As in the past, the survey sampled more than 1,000 people through an online questionnaire, this year conducted by SSRS, a leading opinion poll firm. According to Joshua Dyck, a professor at University of Massachusetts-Lowell and expert in public opinion, the sample size and 3 percent margin of error listed in the survey’s methodology both put it at above average in terms effectiveness.
And being an online survey rather than one conducted by telephone might even be to its advantage, Dyck says. “You’re likely to see folks being a little more honest [because there’s no interviewer effect].”
The survey results have opened up new opportunities for the Chapman researchers. They’re at work on a book about American fears, and have even adapted the survey to probe new angles into the sociology of fear.
This year they asked respondents whether the government was concealing information about John F. Kennedy’s assassination, the 9/11 terrorist attacks, and the South Dakota crash.
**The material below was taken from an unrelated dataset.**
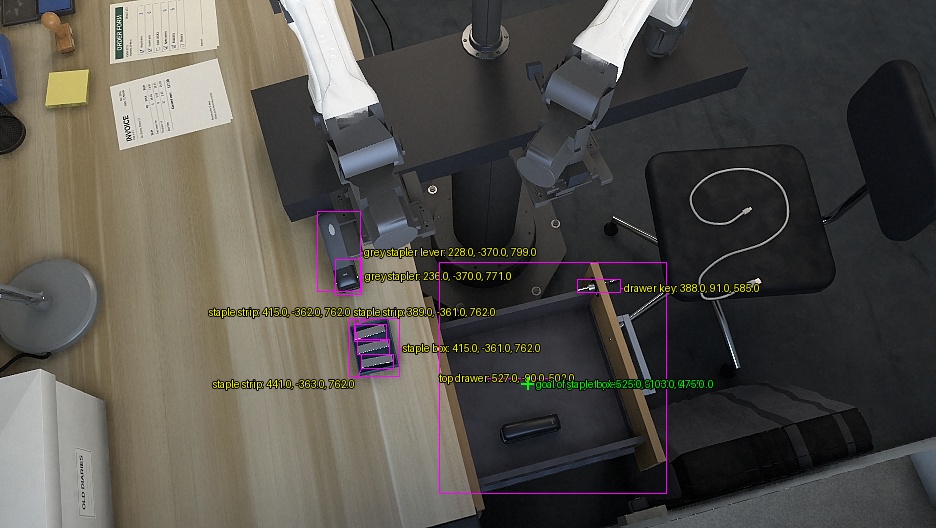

If you can’t recall the South Dakota crash, that’s because it’s completely fabricated. But 30 percent of Americans still responded that they believed the government was hiding things about it. Conspiracy theories are just another way of expressing fear, as is anti-Muslim bigotry, according to the researchers.
“I don’t feel a lot of optimism about the findings, but I feel good about the survey’s trajectory,” Bader says. The group is on their way to becoming experts on fear, and they plan to continue running the survey annually for as long as possible.
And even when the results are mostly doom and gloom, there’s still something fun to be found. This year it’s the paranormal.
“Clowns and zombies are both down,” Bader says. “But the survey was done before [the movie] It was released.”